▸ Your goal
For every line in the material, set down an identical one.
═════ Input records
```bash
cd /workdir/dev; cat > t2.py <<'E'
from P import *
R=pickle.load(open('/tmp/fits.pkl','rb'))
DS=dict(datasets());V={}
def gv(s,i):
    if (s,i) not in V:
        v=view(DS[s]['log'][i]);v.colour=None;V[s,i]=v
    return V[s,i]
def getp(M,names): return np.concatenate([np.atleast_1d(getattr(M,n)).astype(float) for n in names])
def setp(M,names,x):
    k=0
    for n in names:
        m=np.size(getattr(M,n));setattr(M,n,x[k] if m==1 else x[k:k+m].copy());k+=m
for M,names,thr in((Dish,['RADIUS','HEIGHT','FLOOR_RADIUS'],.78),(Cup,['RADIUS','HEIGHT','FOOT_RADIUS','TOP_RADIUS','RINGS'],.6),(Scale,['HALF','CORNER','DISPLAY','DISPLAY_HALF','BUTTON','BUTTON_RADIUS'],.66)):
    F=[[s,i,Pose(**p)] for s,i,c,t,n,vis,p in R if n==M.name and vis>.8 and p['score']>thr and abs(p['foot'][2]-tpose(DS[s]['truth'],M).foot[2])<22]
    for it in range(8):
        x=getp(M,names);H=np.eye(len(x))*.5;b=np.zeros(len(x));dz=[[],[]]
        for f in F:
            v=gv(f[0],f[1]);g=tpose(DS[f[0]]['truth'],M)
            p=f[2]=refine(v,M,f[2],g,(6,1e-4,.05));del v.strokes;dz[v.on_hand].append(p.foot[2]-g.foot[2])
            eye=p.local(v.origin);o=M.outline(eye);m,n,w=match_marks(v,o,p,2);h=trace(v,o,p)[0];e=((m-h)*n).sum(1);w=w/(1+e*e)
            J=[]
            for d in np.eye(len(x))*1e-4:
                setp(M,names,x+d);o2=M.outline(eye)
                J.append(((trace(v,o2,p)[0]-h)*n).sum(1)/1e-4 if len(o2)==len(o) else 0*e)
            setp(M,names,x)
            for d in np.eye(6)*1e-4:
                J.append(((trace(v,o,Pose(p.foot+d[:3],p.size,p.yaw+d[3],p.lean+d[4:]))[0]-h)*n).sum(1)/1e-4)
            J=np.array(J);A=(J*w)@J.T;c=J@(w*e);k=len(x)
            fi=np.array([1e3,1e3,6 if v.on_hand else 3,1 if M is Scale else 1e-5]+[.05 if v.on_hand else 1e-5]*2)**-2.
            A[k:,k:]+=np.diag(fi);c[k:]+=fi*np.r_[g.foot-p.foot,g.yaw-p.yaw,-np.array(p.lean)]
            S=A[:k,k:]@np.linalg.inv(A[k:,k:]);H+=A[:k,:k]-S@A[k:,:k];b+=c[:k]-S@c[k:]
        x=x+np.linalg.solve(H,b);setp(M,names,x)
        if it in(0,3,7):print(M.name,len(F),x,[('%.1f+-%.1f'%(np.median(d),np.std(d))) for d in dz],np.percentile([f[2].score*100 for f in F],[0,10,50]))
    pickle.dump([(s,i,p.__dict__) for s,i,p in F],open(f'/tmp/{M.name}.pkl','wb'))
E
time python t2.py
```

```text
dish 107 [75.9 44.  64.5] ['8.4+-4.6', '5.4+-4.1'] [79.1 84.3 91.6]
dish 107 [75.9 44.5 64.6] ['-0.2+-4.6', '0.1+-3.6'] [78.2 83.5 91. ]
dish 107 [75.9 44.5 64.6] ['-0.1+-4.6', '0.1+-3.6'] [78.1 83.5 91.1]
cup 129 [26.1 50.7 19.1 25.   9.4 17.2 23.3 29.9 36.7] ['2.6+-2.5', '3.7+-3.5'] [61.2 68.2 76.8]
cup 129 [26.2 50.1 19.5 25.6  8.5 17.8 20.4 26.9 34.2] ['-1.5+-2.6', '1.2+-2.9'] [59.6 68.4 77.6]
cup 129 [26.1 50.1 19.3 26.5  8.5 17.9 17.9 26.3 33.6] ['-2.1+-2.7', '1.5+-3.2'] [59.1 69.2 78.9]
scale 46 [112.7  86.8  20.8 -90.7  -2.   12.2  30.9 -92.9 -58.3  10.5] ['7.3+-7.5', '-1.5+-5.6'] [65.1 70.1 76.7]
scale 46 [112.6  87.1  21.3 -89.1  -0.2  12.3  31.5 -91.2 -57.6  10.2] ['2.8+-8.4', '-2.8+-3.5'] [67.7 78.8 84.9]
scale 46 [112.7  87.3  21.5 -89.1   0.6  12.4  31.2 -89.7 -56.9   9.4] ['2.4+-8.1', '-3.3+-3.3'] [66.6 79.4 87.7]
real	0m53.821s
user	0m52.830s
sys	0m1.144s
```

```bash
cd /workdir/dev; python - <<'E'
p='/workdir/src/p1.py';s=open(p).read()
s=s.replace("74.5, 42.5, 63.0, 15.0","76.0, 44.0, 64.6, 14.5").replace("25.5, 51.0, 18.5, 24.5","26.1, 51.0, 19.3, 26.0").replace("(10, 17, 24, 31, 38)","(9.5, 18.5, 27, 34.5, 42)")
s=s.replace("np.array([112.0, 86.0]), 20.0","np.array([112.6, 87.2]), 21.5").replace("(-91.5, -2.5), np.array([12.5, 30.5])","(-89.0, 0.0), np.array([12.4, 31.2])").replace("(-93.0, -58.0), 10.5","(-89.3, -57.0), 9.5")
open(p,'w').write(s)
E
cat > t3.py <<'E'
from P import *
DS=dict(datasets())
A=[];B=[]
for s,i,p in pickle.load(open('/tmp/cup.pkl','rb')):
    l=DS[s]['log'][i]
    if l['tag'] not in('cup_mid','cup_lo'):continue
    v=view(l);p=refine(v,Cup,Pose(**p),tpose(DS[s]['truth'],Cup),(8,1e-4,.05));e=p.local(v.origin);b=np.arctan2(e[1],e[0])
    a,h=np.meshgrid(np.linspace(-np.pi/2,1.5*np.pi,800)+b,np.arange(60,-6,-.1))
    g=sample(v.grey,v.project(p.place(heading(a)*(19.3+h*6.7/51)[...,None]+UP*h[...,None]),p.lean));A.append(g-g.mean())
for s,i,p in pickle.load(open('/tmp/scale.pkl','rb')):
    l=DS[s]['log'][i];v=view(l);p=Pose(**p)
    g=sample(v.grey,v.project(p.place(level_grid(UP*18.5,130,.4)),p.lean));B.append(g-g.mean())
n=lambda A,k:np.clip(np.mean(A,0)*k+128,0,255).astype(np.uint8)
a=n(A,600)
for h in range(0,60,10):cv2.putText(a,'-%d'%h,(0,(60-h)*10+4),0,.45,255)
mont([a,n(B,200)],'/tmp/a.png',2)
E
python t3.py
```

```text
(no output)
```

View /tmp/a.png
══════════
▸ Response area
```bash
cd /workdir/dev; cat > t2.py <<'E'
from P import *
R=pickle.load(open('/tmp/fits.pkl','rb'))
DS=dict(datasets());V={}
def gv(s,i):
    if (s,i) not in V:
        v=view(DS[s]['log'][i]);v.colour=None;V[s,i]=v
    return V[s,i]
def getp(M,names): return np.concatenate([np.atleast_1d(getattr(M,n)).astype(float) for n in names])
def setp(M,names,x):
    k=0
    for n in names:
        m=np.size(getattr(M,n));setattr(M,n,x[k] if m==1 else x[k:k+m].copy());k+=m
for M,names,thr in((Dish,['RADIUS','HEIGHT','FLOOR_RADIUS'],.78),(Cup,['RADIUS','HEIGHT','FOOT_RADIUS','TOP_RADIUS','RINGS'],.6),(Scale,['HALF','CORNER','DISPLAY','DISPLAY_HALF','BUTTON','BUTTON_RADIUS'],.66)):
    F=[[s,i,Pose(**p)] for s,i,c,t,n,vis,p in R if n==M.name and vis>.8 and p['score']>thr and abs(p['foot'][2]-tpose(DS[s]['truth'],M).foot[2])<22]
    for it in range(8):
        x=getp(M,names);H=np.eye(len(x))*.5;b=np.zeros(len(x));dz=[[],[]]
        for f in F:
            v=gv(f[0],f[1]);g=tpose(DS[f[0]]['truth'],M)
            p=f[2]=refine(v,M,f[2],g,(6,1e-4,.05));del v.strokes;dz[v.on_hand].append(p.foot[2]-g.foot[2])
            eye=p.local(v.origin);o=M.outline(eye);m,n,w=match_marks(v,o,p,2);h=trace(v,o,p)[0];e=((m-h)*n).sum(1);w=w/(1+e*e)
            J=[]
            for d in np.eye(len(x))*1e-4:
                setp(M,names,x+d);o2=M.outline(eye)
                J.append(((trace(v,o2,p)[0]-h)*n).sum(1)/1e-4 if len(o2)==len(o) else 0*e)
            setp(M,names,x)
            for d in np.eye(6)*1e-4:
                J.append(((trace(v,o,Pose(p.foot+d[:3],p.size,p.yaw+d[3],p.lean+d[4:]))[0]-h)*n).sum(1)/1e-4)
            J=np.array(J);A=(J*w)@J.T;c=J@(w*e);k=len(x)
            fi=np.array([1e3,1e3,6 if v.on_hand else 3,1 if M is Scale else 1e-5]+[.05 if v.on_hand else 1e-5]*2)**-2.
            A[k:,k:]+=np.diag(fi);c[k:]+=fi*np.r_[g.foot-p.foot,g.yaw-p.yaw,-np.array(p.lean)]
            S=A[:k,k:]@np.linalg.inv(A[k:,k:]);H+=A[:k,:k]-S@A[k:,:k];b+=c[:k]-S@c[k:]
        x=x+np.linalg.solve(H,b);setp(M,names,x)
        if it in(0,3,7):print(M.name,len(F),x,[('%.1f+-%.1f'%(np.median(d),np.std(d))) for d in dz],np.percentile([f[2].score*100 for f in F],[0,10,50]))
    pickle.dump([(s,i,p.__dict__) for s,i,p in F],open(f'/tmp/{M.name}.pkl','wb'))
E
time python t2.py
```

```text
dish 107 [75.9 44.  64.5] ['8.4+-4.6', '5.4+-4.1'] [79.1 84.3 91.6]
dish 107 [75.9 44.5 64.6] ['-0.2+-4.6', '0.1+-3.6'] [78.2 83.5 91. ]
dish 107 [75.9 44.5 64.6] ['-0.1+-4.6', '0.1+-3.6'] [78.1 83.5 91.1]
cup 129 [26.1 50.7 19.1 25.   9.4 17.2 23.3 29.9 36.7] ['2.6+-2.5', '3.7+-3.5'] [61.2 68.2 76.8]
cup 129 [26.2 50.1 19.5 25.6  8.5 17.8 20.4 26.9 34.2] ['-1.5+-2.6', '1.2+-2.9'] [59.6 68.4 77.6]
cup 129 [26.1 50.1 19.3 26.5  8.5 17.9 17.9 26.3 33.6] ['-2.1+-2.7', '1.5+-3.2'] [59.1 69.2 78.9]
scale 46 [112.7  86.8  20.8 -90.7  -2.   12.2  30.9 -92.9 -58.3  10.5] ['7.3+-7.5', '-1.5+-5.6'] [65.1 70.1 76.7]
scale 46 [112.6  87.1  21.3 -89.1  -0.2  12.3  31.5 -91.2 -57.6  10.2] ['2.8+-8.4', '-2.8+-3.5'] [67.7 78.8 84.9]
scale 46 [112.7  87.3  21.5 -89.1   0.6  12.4  31.2 -89.7 -56.9   9.4] ['2.4+-8.1', '-3.3+-3.3'] [66.6 79.4 87.7]
real	0m53.821s
user	0m52.830s
sys	0m1.144s
```

```bash
cd /workdir/dev; python - <<'E'
p='/workdir/src/p1.py';s=open(p).read()
s=s.replace("74.5, 42.5, 63.0, 15.0","76.0, 44.0, 64.6, 14.5").replace("25.5, 51.0, 18.5, 24.5","26.1, 51.0, 19.3, 26.0").replace("(10, 17, 24, 31, 38)","(9.5, 18.5, 27, 34.5, 42)")
s=s.replace("np.array([112.0, 86.0]), 20.0","np.array([112.6, 87.2]), 21.5").replace("(-91.5, -2.5), np.array([12.5, 30.5])","(-89.0, 0.0), np.array([12.4, 31.2])").replace("(-93.0, -58.0), 10.5","(-89.3, -57.0), 9.5")
open(p,'w').write(s)
E
cat > t3.py <<'E'
from P import *
DS=dict(datasets())
A=[];B=[]
for s,i,p in pickle.load(open('/tmp/cup.pkl','rb')):
    l=DS[s]['log'][i]
    if l['tag'] not in('cup_mid','cup_lo'):continue
    v=view(l);p=refine(v,Cup,Pose(**p),tpose(DS[s]['truth'],Cup),(8,1e-4,.05));e=p.local(v.origin);b=np.arctan2(e[1],e[0])
    a,h=np.meshgrid(np.linspace(-np.pi/2,1.5*np.pi,800)+b,np.arange(60,-6,-.1))
    g=sample(v.grey,v.project(p.place(heading(a)*(19.3+h*6.7/51)[...,None]+UP*h[...,None]),p.lean));A.append(g-g.mean())
for s,i,p in pickle.load(open('/tmp/scale.pkl','rb')):
    l=DS[s]['log'][i];v=view(l);p=Pose(**p)
    g=sample(v.grey,v.project(p.place(level_grid(UP*18.5,130,.4)),p.lean));B.append(g-g.mean())
n=lambda A,k:np.clip(np.mean(A,0)*k+128,0,255).astype(np.uint8)
a=n(A,600)
for h in range(0,60,10):cv2.putText(a,'-%d'%h,(0,(60-h)*10+4),0,.45,255)
mont([a,n(B,200)],'/tmp/a.png',2)
E
python t3.py
```

```text
(no output)
```

View /tmp/a.png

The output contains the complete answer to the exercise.